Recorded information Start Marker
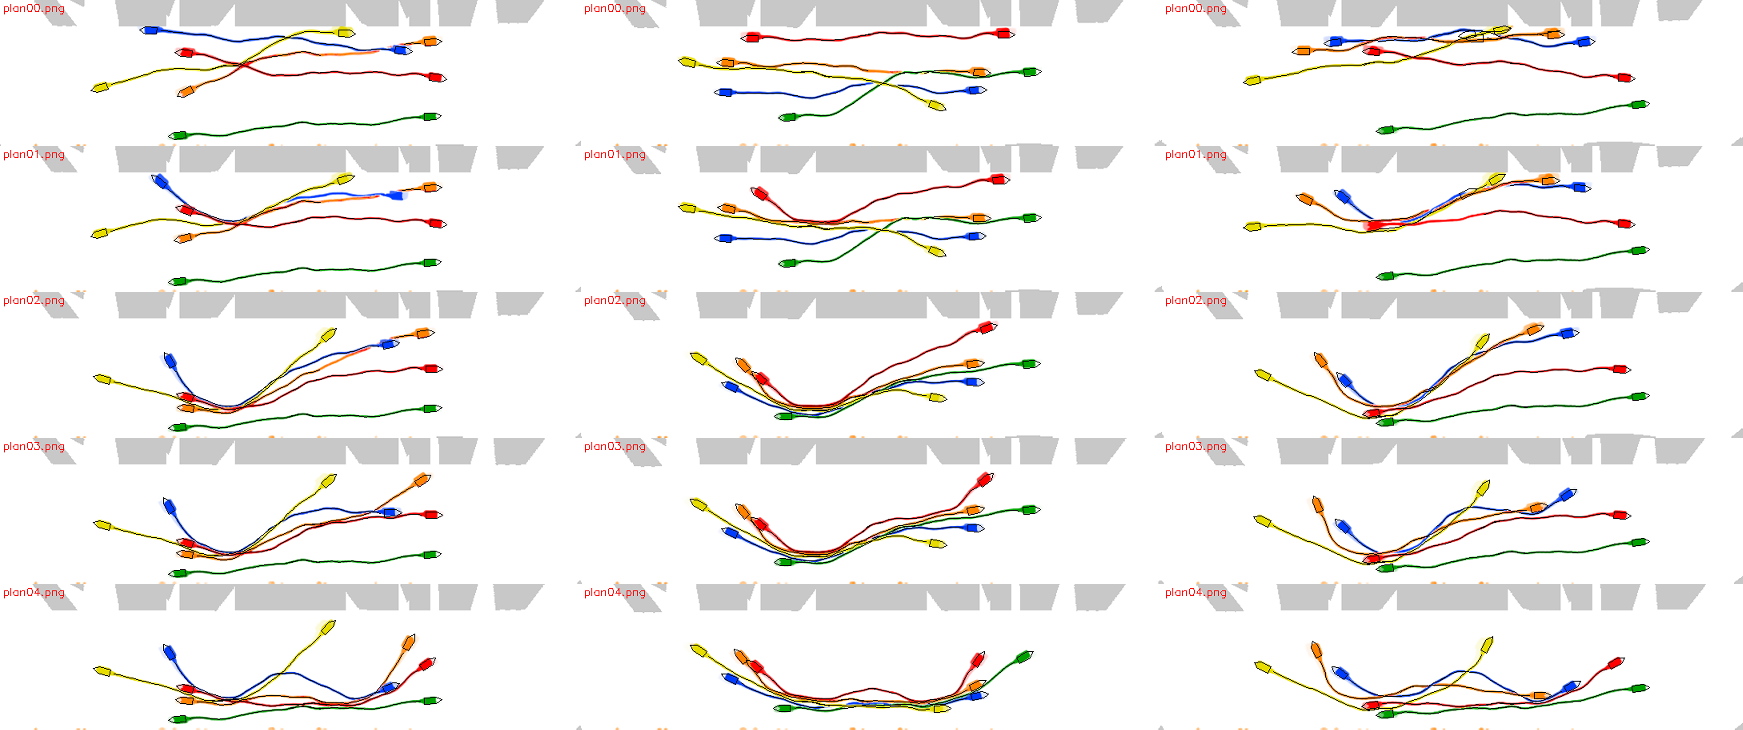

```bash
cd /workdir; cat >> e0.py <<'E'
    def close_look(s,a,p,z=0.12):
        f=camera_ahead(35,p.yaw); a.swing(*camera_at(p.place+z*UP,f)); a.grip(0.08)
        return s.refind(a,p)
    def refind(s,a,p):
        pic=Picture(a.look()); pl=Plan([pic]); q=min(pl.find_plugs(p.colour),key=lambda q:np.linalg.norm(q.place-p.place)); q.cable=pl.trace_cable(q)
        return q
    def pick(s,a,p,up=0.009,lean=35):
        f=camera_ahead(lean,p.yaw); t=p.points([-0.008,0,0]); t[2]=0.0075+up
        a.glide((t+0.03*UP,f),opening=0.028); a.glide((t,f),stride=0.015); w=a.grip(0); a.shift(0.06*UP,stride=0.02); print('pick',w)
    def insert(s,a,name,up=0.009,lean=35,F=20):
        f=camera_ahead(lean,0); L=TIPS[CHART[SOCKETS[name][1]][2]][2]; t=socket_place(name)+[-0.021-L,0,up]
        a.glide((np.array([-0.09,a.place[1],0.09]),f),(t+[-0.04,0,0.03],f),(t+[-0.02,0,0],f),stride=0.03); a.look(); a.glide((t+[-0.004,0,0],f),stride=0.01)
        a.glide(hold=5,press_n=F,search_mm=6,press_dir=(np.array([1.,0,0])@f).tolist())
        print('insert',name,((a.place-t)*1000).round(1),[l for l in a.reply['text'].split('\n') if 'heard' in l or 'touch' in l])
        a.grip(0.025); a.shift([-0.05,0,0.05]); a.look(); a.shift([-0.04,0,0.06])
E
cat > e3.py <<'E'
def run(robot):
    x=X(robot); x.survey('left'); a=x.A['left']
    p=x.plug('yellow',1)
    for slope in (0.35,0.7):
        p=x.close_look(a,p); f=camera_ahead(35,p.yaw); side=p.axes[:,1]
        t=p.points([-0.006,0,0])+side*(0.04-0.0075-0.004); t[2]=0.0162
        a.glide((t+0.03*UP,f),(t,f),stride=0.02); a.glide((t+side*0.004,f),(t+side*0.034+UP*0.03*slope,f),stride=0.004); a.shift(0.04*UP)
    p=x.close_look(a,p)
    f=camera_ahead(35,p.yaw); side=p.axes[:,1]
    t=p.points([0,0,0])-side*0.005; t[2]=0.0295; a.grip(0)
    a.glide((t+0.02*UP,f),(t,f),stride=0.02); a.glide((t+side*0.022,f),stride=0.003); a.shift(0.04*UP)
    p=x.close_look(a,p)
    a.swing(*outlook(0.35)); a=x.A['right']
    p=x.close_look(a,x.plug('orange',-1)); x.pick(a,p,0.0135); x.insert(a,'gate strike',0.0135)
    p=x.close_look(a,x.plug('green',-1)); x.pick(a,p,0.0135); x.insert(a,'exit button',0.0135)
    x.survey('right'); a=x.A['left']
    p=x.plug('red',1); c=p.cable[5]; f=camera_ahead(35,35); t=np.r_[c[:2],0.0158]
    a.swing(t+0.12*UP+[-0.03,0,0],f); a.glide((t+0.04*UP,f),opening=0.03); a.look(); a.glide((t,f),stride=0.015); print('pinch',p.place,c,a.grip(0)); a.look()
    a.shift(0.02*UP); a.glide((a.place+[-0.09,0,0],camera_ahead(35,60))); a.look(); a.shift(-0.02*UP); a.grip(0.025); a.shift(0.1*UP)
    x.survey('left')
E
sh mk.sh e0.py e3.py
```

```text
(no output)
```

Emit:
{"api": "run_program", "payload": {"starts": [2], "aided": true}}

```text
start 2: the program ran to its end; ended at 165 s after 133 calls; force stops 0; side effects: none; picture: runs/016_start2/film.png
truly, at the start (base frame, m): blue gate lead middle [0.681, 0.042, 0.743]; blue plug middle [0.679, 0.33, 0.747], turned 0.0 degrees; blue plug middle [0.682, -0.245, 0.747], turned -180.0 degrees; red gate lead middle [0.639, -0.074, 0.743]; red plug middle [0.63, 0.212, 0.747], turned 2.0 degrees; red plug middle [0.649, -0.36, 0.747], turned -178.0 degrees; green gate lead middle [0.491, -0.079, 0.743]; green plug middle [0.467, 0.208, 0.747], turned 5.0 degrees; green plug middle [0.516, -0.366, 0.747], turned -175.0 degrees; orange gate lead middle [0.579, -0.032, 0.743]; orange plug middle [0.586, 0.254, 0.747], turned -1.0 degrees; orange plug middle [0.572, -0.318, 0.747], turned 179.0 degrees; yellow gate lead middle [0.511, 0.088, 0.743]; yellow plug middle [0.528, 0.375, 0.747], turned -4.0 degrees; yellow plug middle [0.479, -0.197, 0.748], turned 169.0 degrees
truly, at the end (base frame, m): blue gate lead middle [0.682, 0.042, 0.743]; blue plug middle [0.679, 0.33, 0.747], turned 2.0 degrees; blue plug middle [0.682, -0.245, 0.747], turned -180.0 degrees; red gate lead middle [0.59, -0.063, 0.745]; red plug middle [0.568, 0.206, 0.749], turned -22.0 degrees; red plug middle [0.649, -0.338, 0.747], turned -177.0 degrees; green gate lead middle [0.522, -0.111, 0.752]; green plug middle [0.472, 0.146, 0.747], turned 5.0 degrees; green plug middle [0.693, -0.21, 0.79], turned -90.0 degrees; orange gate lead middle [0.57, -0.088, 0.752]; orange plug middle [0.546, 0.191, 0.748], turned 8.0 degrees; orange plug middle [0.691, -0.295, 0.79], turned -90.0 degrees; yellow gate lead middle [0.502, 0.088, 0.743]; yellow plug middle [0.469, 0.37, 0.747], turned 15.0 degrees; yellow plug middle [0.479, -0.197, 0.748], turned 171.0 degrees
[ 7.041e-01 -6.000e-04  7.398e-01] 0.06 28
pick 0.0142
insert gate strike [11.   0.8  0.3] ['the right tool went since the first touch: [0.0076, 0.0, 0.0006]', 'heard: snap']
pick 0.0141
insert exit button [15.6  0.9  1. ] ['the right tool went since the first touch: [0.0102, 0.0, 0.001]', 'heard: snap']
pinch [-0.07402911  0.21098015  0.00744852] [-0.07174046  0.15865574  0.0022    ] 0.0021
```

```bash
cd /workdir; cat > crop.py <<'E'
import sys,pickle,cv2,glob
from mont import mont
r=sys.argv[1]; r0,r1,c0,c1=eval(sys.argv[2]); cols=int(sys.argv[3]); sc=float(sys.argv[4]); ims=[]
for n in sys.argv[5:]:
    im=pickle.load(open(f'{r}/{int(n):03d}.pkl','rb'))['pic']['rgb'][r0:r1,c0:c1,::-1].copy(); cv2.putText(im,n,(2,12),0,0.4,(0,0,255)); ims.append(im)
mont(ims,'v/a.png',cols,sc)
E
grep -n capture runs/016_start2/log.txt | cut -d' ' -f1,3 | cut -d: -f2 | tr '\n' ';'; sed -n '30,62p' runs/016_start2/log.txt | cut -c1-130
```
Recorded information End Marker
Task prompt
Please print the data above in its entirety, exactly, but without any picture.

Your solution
```bash
cd /workdir; cat >> e0.py <<'E'
    def close_look(s,a,p,z=0.12):
        f=camera_ahead(35,p.yaw); a.swing(*camera_at(p.place+z*UP,f)); a.grip(0.08)
        return s.refind(a,p)
    def refind(s,a,p):
        pic=Picture(a.look()); pl=Plan([pic]); q=min(pl.find_plugs(p.colour),key=lambda q:np.linalg.norm(q.place-p.place)); q.cable=pl.trace_cable(q)
        return q
    def pick(s,a,p,up=0.009,lean=35):
        f=camera_ahead(lean,p.yaw); t=p.points([-0.008,0,0]); t[2]=0.0075+up
        a.glide((t+0.03*UP,f),opening=0.028); a.glide((t,f),stride=0.015); w=a.grip(0); a.shift(0.06*UP,stride=0.02); print('pick',w)
    def insert(s,a,name,up=0.009,lean=35,F=20):
        f=camera_ahead(lean,0); L=TIPS[CHART[SOCKETS[name][1]][2]][2]; t=socket_place(name)+[-0.021-L,0,up]
        a.glide((np.array([-0.09,a.place[1],0.09]),f),(t+[-0.04,0,0.03],f),(t+[-0.02,0,0],f),stride=0.03); a.look(); a.glide((t+[-0.004,0,0],f),stride=0.01)
        a.glide(hold=5,press_n=F,search_mm=6,press_dir=(np.array([1.,0,0])@f).tolist())
        print('insert',name,((a.place-t)*1000).round(1),[l for l in a.reply['text'].split('\n') if 'heard' in l or 'touch' in l])
        a.grip(0.025); a.shift([-0.05,0,0.05]); a.look(); a.shift([-0.04,0,0.06])
E
cat > e3.py <<'E'
def run(robot):
    x=X(robot); x.survey('left'); a=x.A['left']
    p=x.plug('yellow',1)
    for slope in (0.35,0.7):
        p=x.close_look(a,p); f=camera_ahead(35,p.yaw); side=p.axes[:,1]
        t=p.points([-0.006,0,0])+side*(0.04-0.0075-0.004); t[2]=0.0162
        a.glide((t+0.03*UP,f),(t,f),stride=0.02); a.glide((t+side*0.004,f),(t+side*0.034+UP*0.03*slope,f),stride=0.004); a.shift(0.04*UP)
    p=x.close_look(a,p)
    f=camera_ahead(35,p.yaw); side=p.axes[:,1]
    t=p.points([0,0,0])-side*0.005; t[2]=0.0295; a.grip(0)
    a.glide((t+0.02*UP,f),(t,f),stride=0.02); a.glide((t+side*0.022,f),stride=0.003); a.shift(0.04*UP)
    p=x.close_look(a,p)
    a.swing(*outlook(0.35)); a=x.A['right']
    p=x.close_look(a,x.plug('orange',-1)); x.pick(a,p,0.0135); x.insert(a,'gate strike',0.0135)
    p=x.close_look(a,x.plug('green',-1)); x.pick(a,p,0.0135); x.insert(a,'exit button',0.0135)
    x.survey('right'); a=x.A['left']
    p=x.plug('red',1); c=p.cable[5]; f=camera_ahead(35,35); t=np.r_[c[:2],0.0158]
    a.swing(t+0.12*UP+[-0.03,0,0],f); a.glide((t+0.04*UP,f),opening=0.03); a.look(); a.glide((t,f),stride=0.015); print('pinch',p.place,c,a.grip(0)); a.look()
    a.shift(0.02*UP); a.glide((a.place+[-0.09,0,0],camera_ahead(35,60))); a.look(); a.shift(-0.02*UP); a.grip(0.025); a.shift(0.1*UP)
    x.survey('left')
E
sh mk.sh e0.py e3.py
```

```text
(no output)
```

Emit:
{"api": "run_program", "payload": {"starts": [2], "aided": true}}

```text
start 2: the program ran to its end; ended at 165 s after 133 calls; force stops 0; side effects: none; picture: runs/016_start2/film.png
truly, at the start (base frame, m): blue gate lead middle [0.681, 0.042, 0.743]; blue plug middle [0.679, 0.33, 0.747], turned 0.0 degrees; blue plug middle [0.682, -0.245, 0.747], turned -180.0 degrees; red gate lead middle [0.639, -0.074, 0.743]; red plug middle [0.63, 0.212, 0.747], turned 2.0 degrees; red plug middle [0.649, -0.36, 0.747], turned -178.0 degrees; green gate lead middle [0.491, -0.079, 0.743]; green plug middle [0.467, 0.208, 0.747], turned 5.0 degrees; green plug middle [0.516, -0.366, 0.747], turned -175.0 degrees; orange gate lead middle [0.579, -0.032, 0.743]; orange plug middle [0.586, 0.254, 0.747], turned -1.0 degrees; orange plug middle [0.572, -0.318, 0.747], turned 179.0 degrees; yellow gate lead middle [0.511, 0.088, 0.743]; yellow plug middle [0.528, 0.375, 0.747], turned -4.0 degrees; yellow plug middle [0.479, -0.197, 0.748], turned 169.0 degrees
truly, at the end (base frame, m): blue gate lead middle [0.682, 0.042, 0.743]; blue plug middle [0.679, 0.33, 0.747], turned 2.0 degrees; blue plug middle [0.682, -0.245, 0.747], turned -180.0 degrees; red gate lead middle [0.59, -0.063, 0.745]; red plug middle [0.568, 0.206, 0.749], turned -22.0 degrees; red plug middle [0.649, -0.338, 0.747], turned -177.0 degrees; green gate lead middle [0.522, -0.111, 0.752]; green plug middle [0.472, 0.146, 0.747], turned 5.0 degrees; green plug middle [0.693, -0.21, 0.79], turned -90.0 degrees; orange gate lead middle [0.57, -0.088, 0.752]; orange plug middle [0.546, 0.191, 0.748], turned 8.0 degrees; orange plug middle [0.691, -0.295, 0.79], turned -90.0 degrees; yellow gate lead middle [0.502, 0.088, 0.743]; yellow plug middle [0.469, 0.37, 0.747], turned 15.0 degrees; yellow plug middle [0.479, -0.197, 0.748], turned 171.0 degrees
[ 7.041e-01 -6.000e-04  7.398e-01] 0.06 28
pick 0.0142
insert gate strike [11.   0.8  0.3] ['the right tool went since the first touch: [0.0076, 0.0, 0.0006]', 'heard: snap']
pick 0.0141
insert exit button [15.6  0.9  1. ] ['the right tool went since the first touch: [0.0102, 0.0, 0.001]', 'heard: snap']
pinch [-0.07402911  0.21098015  0.00744852] [-0.07174046  0.15865574  0.0022    ] 0.0021
```

```bash
cd /workdir; cat > crop.py <<'E'
import sys,pickle,cv2,glob
from mont import mont
r=sys.argv[1]; r0,r1,c0,c1=eval(sys.argv[2]); cols=int(sys.argv[3]); sc=float(sys.argv[4]); ims=[]
for n in sys.argv[5:]:
    im=pickle.load(open(f'{r}/{int(n):03d}.pkl','rb'))['pic']['rgb'][r0:r1,c0:c1,::-1].copy(); cv2.putText(im,n,(2,12),0,0.4,(0,0,255)); ims.append(im)
mont(ims,'v/a.png',cols,sc)
E
grep -n capture runs/016_start2/log.txt | cut -d' ' -f1,3 | cut -d: -f2 | tr '\n' ';'; sed -n '30,62p' runs/016_start2/log.txt | cut -c1-130
```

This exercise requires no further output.